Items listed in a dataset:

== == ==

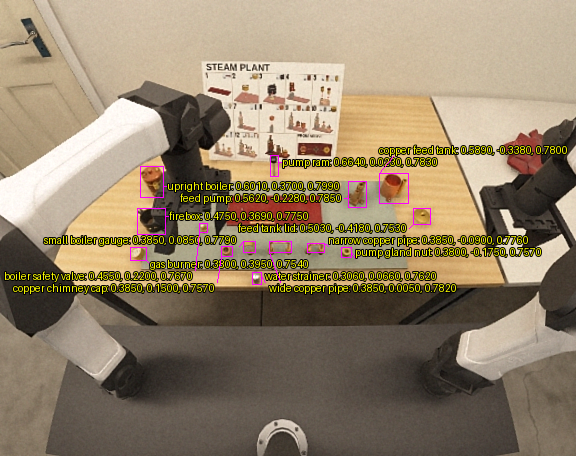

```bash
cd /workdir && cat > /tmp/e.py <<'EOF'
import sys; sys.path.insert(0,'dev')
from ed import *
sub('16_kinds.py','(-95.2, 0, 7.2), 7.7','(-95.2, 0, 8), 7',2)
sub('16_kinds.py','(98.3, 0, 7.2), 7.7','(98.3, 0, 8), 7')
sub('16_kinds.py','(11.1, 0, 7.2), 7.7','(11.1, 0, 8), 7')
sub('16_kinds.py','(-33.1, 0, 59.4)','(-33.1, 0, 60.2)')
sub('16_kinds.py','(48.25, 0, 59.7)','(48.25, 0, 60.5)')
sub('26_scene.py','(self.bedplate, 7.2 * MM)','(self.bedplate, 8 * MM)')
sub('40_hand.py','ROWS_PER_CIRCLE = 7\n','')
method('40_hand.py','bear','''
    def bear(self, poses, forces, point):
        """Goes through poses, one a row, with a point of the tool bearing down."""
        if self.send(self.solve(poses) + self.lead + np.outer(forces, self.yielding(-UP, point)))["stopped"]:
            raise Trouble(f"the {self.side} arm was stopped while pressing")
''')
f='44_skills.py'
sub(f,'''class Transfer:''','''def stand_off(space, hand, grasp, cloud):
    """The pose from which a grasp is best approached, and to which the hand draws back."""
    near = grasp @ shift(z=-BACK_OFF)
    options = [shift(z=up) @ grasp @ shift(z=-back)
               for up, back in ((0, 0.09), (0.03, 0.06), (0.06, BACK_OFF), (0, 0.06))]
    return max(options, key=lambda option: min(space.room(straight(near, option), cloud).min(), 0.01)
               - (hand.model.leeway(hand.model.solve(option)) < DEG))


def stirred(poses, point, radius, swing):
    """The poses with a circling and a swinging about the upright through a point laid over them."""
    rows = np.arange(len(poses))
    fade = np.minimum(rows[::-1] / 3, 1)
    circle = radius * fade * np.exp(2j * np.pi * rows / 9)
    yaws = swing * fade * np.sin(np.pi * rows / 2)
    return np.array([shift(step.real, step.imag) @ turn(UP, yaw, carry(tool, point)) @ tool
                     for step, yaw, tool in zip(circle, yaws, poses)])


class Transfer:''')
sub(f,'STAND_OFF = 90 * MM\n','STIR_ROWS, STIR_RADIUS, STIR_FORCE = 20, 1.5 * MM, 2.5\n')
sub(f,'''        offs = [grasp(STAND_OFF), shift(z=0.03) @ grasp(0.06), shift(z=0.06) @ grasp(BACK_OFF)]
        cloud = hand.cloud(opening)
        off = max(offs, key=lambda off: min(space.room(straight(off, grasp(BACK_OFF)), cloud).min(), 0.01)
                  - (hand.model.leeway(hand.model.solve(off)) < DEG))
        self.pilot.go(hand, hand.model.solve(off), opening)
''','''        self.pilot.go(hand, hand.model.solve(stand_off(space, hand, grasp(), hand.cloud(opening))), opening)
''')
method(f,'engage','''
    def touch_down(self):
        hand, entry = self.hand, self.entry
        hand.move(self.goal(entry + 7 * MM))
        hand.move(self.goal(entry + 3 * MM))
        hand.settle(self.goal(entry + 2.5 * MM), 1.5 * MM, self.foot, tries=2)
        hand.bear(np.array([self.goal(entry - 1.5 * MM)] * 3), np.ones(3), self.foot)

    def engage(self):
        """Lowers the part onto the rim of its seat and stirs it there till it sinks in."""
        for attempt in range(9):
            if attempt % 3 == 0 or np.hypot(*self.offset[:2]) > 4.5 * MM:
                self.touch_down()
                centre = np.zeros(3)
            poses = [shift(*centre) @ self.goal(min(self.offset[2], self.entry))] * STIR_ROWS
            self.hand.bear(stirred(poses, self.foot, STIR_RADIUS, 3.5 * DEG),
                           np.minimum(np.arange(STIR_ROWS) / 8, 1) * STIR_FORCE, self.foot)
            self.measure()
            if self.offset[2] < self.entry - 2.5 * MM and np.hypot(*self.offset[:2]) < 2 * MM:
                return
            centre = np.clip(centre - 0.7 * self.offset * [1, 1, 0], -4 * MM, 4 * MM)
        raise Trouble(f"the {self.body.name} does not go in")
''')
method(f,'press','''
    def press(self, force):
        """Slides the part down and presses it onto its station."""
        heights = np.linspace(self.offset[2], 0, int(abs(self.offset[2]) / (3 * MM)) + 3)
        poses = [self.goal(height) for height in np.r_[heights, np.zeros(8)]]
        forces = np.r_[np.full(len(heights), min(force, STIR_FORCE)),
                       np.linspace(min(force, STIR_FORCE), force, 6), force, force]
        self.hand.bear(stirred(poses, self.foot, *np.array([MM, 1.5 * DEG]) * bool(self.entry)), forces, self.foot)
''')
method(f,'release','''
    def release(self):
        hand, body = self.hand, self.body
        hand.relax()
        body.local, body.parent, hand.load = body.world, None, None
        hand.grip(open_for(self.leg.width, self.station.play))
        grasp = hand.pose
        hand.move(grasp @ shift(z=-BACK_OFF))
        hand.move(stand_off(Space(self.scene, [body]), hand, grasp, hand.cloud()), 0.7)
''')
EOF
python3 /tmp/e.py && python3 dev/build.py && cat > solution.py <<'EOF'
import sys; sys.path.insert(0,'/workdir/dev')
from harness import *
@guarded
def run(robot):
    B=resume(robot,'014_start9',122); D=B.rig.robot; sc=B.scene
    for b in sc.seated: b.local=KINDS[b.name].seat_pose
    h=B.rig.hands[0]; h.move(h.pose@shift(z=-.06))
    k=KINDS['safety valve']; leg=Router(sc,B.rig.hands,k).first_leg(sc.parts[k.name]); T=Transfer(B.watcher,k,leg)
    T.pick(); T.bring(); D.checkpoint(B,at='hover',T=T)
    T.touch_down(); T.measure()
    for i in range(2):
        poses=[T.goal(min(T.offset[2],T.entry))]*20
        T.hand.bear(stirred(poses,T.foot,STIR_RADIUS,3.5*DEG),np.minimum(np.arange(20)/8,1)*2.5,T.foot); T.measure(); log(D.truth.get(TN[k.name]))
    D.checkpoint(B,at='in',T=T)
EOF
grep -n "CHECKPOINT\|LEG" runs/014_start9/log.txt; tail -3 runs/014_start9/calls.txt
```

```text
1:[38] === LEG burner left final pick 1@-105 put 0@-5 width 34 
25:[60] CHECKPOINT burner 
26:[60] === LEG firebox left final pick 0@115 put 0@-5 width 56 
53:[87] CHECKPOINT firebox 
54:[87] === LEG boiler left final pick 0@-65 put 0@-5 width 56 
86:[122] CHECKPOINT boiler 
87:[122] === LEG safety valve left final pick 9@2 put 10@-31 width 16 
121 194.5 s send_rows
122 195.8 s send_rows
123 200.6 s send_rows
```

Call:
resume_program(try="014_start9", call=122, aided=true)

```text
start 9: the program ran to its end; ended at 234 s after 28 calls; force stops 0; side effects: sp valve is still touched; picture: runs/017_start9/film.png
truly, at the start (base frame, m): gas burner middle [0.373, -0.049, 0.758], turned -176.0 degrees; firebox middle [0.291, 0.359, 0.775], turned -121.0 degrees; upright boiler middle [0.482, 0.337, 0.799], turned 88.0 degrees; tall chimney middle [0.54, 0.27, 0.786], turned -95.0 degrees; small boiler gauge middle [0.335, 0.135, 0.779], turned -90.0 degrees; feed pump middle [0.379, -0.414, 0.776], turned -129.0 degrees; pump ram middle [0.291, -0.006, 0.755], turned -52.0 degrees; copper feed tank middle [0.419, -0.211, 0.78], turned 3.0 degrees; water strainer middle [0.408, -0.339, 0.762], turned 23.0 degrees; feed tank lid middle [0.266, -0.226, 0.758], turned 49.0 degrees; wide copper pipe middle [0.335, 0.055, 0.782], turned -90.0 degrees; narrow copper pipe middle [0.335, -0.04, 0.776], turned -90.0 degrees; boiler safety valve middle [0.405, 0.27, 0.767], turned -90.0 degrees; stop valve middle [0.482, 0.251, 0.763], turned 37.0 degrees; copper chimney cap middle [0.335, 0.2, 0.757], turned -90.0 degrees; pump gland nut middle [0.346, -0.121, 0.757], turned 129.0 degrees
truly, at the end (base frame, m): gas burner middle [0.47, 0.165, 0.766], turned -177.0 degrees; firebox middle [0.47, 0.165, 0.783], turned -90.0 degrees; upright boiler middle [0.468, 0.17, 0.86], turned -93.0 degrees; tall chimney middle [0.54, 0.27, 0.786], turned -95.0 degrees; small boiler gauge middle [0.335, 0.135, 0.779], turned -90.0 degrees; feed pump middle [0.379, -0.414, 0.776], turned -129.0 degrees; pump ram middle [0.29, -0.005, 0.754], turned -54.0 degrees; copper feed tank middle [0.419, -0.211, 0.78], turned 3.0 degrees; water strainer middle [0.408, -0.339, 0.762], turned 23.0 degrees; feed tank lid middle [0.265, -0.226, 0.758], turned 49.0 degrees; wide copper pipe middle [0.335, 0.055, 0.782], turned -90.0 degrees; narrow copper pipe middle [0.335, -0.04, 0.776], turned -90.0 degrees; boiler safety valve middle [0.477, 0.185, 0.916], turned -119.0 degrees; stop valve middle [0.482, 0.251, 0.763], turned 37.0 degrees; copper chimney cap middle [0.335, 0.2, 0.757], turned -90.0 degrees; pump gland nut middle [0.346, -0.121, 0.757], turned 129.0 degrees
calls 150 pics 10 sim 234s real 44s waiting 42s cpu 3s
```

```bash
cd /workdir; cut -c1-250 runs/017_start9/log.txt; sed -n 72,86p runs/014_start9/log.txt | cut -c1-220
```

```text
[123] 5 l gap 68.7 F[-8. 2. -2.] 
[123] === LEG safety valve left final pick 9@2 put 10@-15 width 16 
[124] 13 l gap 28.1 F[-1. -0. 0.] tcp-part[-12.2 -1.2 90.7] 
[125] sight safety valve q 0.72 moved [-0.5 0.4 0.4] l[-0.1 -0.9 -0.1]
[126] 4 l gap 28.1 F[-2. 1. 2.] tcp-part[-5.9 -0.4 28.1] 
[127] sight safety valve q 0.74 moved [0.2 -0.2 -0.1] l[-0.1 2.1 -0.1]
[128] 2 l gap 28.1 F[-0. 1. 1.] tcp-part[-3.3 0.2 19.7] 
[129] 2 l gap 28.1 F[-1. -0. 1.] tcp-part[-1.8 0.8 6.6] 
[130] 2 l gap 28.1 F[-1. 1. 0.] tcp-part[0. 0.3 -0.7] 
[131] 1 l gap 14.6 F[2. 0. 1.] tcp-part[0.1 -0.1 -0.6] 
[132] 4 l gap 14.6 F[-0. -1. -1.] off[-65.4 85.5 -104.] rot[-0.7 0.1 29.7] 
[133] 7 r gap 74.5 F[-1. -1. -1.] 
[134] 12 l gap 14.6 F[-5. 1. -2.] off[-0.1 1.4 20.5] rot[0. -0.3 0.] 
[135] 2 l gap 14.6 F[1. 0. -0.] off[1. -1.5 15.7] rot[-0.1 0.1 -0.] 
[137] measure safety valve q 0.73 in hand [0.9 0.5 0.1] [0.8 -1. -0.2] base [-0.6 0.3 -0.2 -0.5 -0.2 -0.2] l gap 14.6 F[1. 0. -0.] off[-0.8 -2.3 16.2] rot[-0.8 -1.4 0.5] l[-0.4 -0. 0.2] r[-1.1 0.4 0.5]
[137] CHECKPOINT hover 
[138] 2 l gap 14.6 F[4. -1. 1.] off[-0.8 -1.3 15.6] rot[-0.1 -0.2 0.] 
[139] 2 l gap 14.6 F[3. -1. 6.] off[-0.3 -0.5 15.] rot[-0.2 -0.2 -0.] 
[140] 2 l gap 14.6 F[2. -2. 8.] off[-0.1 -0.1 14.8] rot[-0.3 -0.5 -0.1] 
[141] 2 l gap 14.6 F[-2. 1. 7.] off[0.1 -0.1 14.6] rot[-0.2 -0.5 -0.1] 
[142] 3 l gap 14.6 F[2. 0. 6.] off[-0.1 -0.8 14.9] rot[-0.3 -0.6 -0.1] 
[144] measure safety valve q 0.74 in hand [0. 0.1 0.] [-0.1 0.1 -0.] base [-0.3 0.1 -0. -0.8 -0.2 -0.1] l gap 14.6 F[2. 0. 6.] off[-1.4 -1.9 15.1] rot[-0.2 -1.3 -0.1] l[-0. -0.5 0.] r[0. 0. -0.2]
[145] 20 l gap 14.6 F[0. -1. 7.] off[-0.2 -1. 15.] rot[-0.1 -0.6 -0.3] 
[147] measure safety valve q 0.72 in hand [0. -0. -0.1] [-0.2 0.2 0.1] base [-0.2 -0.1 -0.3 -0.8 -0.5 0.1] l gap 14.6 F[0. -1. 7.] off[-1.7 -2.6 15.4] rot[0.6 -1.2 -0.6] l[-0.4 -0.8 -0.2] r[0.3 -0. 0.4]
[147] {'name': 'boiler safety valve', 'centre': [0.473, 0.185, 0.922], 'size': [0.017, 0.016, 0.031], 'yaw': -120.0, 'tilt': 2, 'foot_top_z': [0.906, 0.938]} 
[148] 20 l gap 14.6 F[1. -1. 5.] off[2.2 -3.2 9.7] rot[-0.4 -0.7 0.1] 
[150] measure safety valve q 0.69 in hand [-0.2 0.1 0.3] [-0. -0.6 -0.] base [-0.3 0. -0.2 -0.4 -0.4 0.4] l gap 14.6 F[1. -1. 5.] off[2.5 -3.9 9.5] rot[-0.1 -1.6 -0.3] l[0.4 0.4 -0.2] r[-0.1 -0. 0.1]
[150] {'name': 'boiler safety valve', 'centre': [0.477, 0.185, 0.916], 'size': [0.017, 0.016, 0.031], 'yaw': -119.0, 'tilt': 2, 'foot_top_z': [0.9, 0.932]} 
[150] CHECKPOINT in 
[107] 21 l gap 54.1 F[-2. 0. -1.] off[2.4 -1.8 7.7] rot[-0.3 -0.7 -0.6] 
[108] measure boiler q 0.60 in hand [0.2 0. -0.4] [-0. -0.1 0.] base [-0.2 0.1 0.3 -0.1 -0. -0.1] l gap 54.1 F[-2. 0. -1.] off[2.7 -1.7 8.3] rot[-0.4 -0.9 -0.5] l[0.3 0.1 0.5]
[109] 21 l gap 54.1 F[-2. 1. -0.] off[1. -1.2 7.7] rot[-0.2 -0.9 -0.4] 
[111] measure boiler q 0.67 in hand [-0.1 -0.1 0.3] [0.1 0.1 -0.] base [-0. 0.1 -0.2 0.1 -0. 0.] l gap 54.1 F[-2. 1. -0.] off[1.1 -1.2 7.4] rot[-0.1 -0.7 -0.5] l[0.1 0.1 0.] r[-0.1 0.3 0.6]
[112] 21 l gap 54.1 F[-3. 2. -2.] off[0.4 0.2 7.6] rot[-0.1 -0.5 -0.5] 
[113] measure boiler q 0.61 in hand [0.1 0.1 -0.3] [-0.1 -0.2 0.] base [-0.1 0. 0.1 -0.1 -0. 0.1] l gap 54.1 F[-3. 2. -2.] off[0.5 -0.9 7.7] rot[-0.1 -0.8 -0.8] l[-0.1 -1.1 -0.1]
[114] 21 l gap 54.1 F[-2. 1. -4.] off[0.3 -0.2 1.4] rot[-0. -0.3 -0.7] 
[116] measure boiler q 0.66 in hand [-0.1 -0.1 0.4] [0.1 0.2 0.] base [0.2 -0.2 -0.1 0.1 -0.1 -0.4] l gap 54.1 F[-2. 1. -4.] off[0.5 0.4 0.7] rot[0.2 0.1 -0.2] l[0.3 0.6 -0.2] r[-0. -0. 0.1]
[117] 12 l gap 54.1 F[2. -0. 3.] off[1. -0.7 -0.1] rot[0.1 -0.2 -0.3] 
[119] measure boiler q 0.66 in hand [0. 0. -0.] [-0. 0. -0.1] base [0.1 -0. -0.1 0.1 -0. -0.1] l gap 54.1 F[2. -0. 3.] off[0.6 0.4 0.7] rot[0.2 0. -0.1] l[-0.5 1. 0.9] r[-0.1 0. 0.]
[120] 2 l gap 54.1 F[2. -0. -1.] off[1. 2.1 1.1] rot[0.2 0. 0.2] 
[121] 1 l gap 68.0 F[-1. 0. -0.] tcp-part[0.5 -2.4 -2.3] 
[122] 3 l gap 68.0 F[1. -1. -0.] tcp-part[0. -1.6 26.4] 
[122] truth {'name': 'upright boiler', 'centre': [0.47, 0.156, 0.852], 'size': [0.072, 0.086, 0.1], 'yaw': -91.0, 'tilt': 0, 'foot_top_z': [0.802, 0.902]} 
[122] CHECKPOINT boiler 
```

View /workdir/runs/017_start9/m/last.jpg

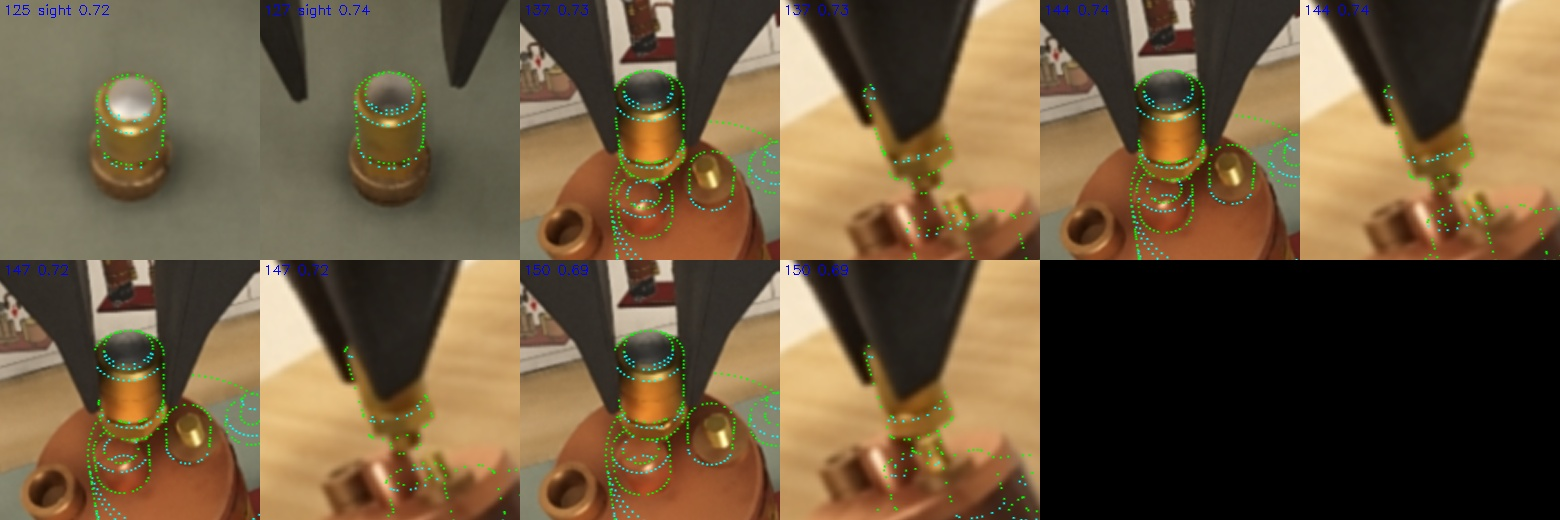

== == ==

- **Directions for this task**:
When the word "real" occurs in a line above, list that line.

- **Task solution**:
    return np.array([shift(step.real, step.imag) @ turn(UP, yaw, carry(tool, point)) @ tool
calls 150 pics 10 sim 234s real 44s waiting 42s cpu 3s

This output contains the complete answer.